A crime against other states in the form of aggression can lead to a situation of anarchy in the absence of a central authority. In his book Just and Unjust Wars, Walzer categorically states that only an act of aggression can be responded by military force. He even severely restricts the occurrence of a preemptive or preventive war. His backing of a nearly absolute right of a state to non-intervention is based on the principle of self-determination of people, even if the country is ruled by authoritative governments. As per him the free institutions imposed by an external power denies a people the right to self-determination. Self-determination according to the political philosopher is the right of a people “to become free by their own efforts” if they can. Foreign intervention according to him tips the domestic balance of forces in a decisive way and a long-term intervention would be a danger to the freedom.

The only time, Walzer says, a state forfeits its right to non-intervention “when it turns savagely upon its own people”. “When people are being massacred, we do not require that they pass the test of self-help before coming to their aid. It is this very incapacity that brings us in,” elaborates Walzer. He enlists the Nazi Holocaust against Jews and the Pakistani government’s “systematic slaughter” against its own (Bengali) people in the then East Pakistan in 1971 as the fit cases calling Humanitarian Intervention. In this exception he does not let other motivations of the intervener’s in between the moral justification of the intervention as long as they are not getting in way of the intervener’s objective of helping the people.
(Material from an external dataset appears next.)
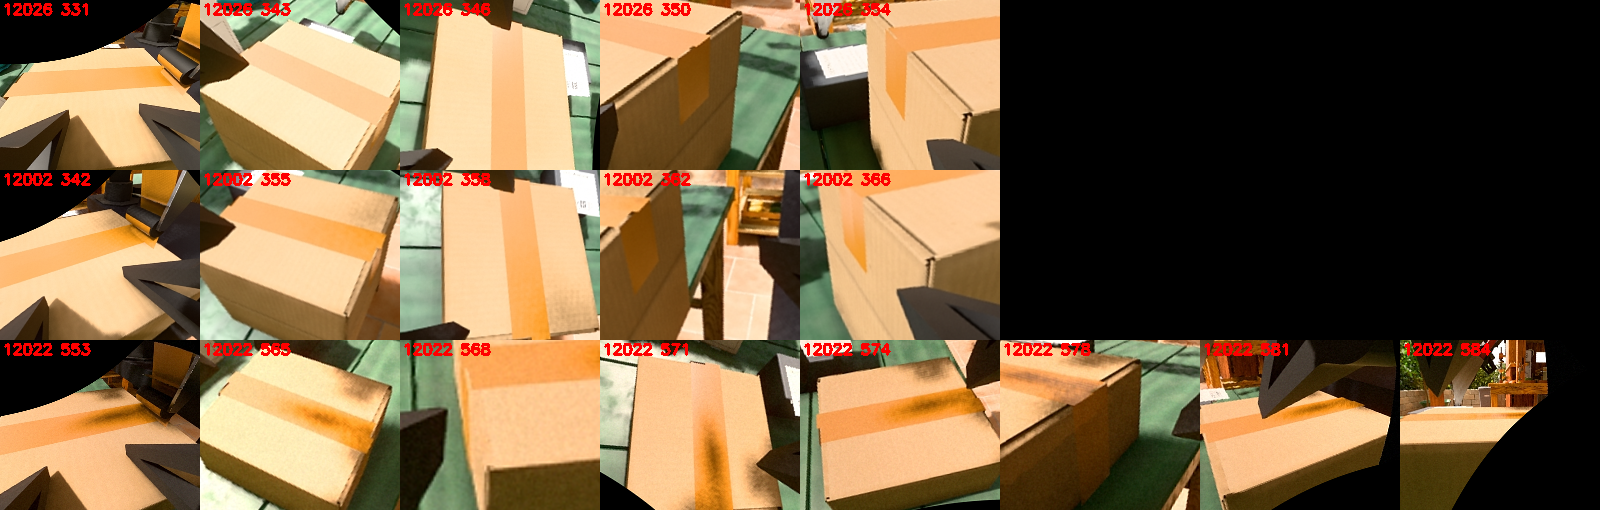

2. Understanding Moral Cosmopolitanism

Cosmopolitanism talks about global distributive justice. The members of the present world order share the responsibility of the human rights violations caused by the order. Charles Beitz supports these arguments and seeks reformation of the unjust institutions of the state. In his book Political Theory and International Relations, Beitz challenges the basic assumption of Walzer’s statism. Arguing that the state comprises of men ‘enamoured’ with power, the state cannot be analogous to individual men who forms the domestic society.

In response to Statism, Beitz says that “only those states whose institutions satisfy the appropriate principles of justice can legitimately demand to be respected as autonomous sources of ends” i.e. the right to non-intervention (Beitz, 1979). Unlike Walzer, Beitz argues that a state enjoys right to non-intervention as long as it respects human rights.

Statism, Cosmopolitanism and NATO’s Military Intervention in Kosovo   

NATO’s decision to intervene in Kosovo has been a controversial one. It violated the international law of respecting the sovereignty of a state and along with it the multilateral military offensive against the Federal Republic of Yugoslavia was without a mandate from the United Nations. More so it also flouted its own charter that stated that NATO was an alliance for “defensive” purposes and none of its weapons will ever be used except in self-defence. Even as Serbian Military action was not a direct attack on any of the NATO member states, the alliance chose to launch offensive air strikes (Yost, 2007).

So, the US authorities had built up a case against the Milosevic regime in Yugoslavia for its human rights violation, for failing to accede to the Rambouillet international Peace accord and an imminent danger of genocide.

Invoking the memories of Adolf Hitler’s Holocaust against the Jews in German, then US President Bill Clinton said in his statement announcing the air campaign in Kosovo, “What if someone had listened to Winston Churchill and stood up to Adolf Hitler earlier? How many people’s lives might have been saved?”[1]

Taking a leaf out of the Bosnian conflict, Clinton went on to add, “We learned that if you don’t stand up to brutality and the killing of innocent people, you invite the people who do it to do more of it. We learned that firmness can save lives and stop armies.” It was also projected as the duty of the democratic US to stand up against the brutal Milosevic’s regime. The fear of the conflicting spilling into other European countries also loomed large (Yost, 2007).

The cautions of the US and other European Countries were reflected in the UN Security Council’s Resolution. Even as the UNSC authorization was lacking, the Kosovo conflict was categorized as an international crisis and a threat to regional peace and security, rather than internal matter of a country (Wedgwood, 1999).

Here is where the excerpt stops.